My Review of Hidden Figures

Hidden Figures: The American Dream and the Untold Story of the Black Women Mathematicians Who Helped Win the Space RaceHidden Figures: The American Dream and the Untold Story of the Black Women Mathematicians Who Helped Win the Space Race by Margot Lee Shetterly

My rating: 4 of 5 stars

5 stars for the story. 4 on the writing.

First, I want to say well done to Author Margot Lee Shetterly for all the research and work she did to bring this story to light. She clearly put a lot of time and effort and it shows by the thoroughness of this story.

This book is a fascinating look at remarkable women, particularly African-American women, who overcame segregation, racism, gender politics, and more to not only secure jobs at NACA (NASA’s predecessor) in the late 1930s and early 1940s, but to thrive and contribute to some of the most important aeronautic and space achievements in the mid-twentieth century—so it’s quite impressive that this story was packaged in approximately 265 pages. (I say approximately because the book is bit less than 265 because each chapter started on the right hand page, even if there was no text from the previous chapter on the left hand page. And also while the complete book 349 pages, the last 1/4 is only the notes, bibliography, index, and reading group guide.)

My one main criticism is that this book should have been longer.

The book interwove the stories of several black female protagonists from the late 1930s through the early 1970s. While the cover mentions 4 main women (Dorothy Vaughn, Mary Jackson, Katherine Johnson, and Christine Darden), there are several more women discussed and many more women mentioned throughout the book. So many fascinating and interesting women who were pioneers not only in a workforce, but in math and scientific field, and this book just could not do justice to all of these amazing women. To do so would take several books. But if this book had another 100 pages or so, I think some of these stories could have been fleshed out a bit better (more on that below).

This book dealt with quite complex social and economic themes by showing us these women’s individual narratives (mainly the 4 listed above) set against the history and politics of the time, including the development and rise of NACA/NASA. While the book does nicely deal with the complicated themes of race and gender, I found the narrative to be choppy and disjointed, often overlapping and jumping from one person to the next, and forward and backward through time. This disjointedness created many mini-sections within each chapter, and contributed to the pacing getting bogged down. This resulted in me reading a few sections of a chapter, then putting the book aside for a while, which meant that although I normally would have finished a book this size in a couple days (maybe one weekend day), it instead took me a week and a half to finish it.

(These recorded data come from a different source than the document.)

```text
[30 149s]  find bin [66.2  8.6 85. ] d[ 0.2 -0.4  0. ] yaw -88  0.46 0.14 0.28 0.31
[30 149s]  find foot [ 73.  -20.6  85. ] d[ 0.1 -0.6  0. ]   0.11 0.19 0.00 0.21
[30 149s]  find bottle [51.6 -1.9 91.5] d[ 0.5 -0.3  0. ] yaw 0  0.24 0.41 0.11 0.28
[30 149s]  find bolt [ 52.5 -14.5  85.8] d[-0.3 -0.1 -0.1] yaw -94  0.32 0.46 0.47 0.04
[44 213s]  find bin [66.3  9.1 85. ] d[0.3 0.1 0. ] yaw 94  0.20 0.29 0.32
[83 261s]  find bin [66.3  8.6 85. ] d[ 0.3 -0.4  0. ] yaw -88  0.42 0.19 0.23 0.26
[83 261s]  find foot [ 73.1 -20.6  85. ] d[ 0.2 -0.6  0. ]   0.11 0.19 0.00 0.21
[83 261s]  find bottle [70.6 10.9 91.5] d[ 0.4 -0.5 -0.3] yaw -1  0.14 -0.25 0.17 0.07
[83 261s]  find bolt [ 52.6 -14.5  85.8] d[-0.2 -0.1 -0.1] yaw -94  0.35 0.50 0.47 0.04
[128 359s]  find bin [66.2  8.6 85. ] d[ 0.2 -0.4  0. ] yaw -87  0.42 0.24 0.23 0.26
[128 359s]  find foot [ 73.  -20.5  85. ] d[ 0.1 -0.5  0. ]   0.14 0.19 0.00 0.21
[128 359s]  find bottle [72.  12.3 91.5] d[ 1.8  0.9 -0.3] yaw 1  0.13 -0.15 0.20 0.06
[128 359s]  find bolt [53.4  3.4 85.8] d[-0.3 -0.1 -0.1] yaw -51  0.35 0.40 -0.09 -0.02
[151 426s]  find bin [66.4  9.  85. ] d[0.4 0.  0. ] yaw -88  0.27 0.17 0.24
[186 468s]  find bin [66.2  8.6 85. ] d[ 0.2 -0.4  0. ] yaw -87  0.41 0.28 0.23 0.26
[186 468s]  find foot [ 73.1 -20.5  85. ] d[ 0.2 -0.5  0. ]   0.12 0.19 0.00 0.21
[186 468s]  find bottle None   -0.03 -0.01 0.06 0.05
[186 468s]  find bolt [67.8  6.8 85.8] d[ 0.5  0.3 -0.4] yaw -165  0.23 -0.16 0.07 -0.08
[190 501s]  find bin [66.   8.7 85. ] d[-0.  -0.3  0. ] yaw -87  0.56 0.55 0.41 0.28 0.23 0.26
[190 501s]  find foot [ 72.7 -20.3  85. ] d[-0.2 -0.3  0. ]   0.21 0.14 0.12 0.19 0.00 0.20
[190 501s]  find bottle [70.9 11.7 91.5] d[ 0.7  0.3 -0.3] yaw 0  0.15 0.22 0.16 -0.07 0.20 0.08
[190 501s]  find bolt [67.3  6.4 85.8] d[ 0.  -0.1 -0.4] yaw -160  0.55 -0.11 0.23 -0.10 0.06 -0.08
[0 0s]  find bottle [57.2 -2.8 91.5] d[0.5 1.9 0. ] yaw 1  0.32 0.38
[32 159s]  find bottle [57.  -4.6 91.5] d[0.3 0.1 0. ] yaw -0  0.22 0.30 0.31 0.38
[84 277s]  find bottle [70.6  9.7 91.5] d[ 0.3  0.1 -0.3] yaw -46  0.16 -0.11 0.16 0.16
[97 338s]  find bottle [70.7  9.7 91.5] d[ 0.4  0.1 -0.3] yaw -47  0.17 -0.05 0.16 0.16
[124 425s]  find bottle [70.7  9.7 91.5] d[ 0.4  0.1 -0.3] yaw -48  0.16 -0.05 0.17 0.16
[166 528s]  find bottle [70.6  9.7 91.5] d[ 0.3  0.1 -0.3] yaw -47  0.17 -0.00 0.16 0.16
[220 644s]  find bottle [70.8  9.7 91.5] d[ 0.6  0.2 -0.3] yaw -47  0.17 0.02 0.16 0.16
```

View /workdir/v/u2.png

The writing also leaned more toward the technical (the science and math of aeronautics and space travel). While this technical writing supported the story of NACA/NASA’s development and the work being done by the women of and other staff, it lacked the warmth and depth of a personal narrative. While the post-WWII space race is fascinating, there are many books on the subject and I was more interested in the women’s personal narratives. More on their individual experiences, which we are really only given glimpses of. I realize each women’s personal journey heavily relied on what was happening in the world/NASA, but I would have liked to read a bit less NASA’s story and more on the women. Ms. Shetterly even notes in the epilogue that she had to cut quite a bit of personal narrative out. I find that disappointing, because I think readers would have gladly read another 100 or more pages.

I do admit that the complexity of this story would make it hard to separate the personal narratives from the story of NACA/NASA and the politics and history of that time—and Ms. Shetterly probably could have tripled the pages to tell this story. But I find it sad that parts were cut with no real explanation as to why other than to keep the book at a “reasonable” length. (I’m guessing the publisher wanted this to be under 300 pages probably for marketability purposes.)

Despite the issues I saw with the writing and the editorial choices, this is a book worth reading. This is a story that should be taught in secondary schools because there is not enough focus on the contributions of women, especially minority women and women in the sciences, throughout history.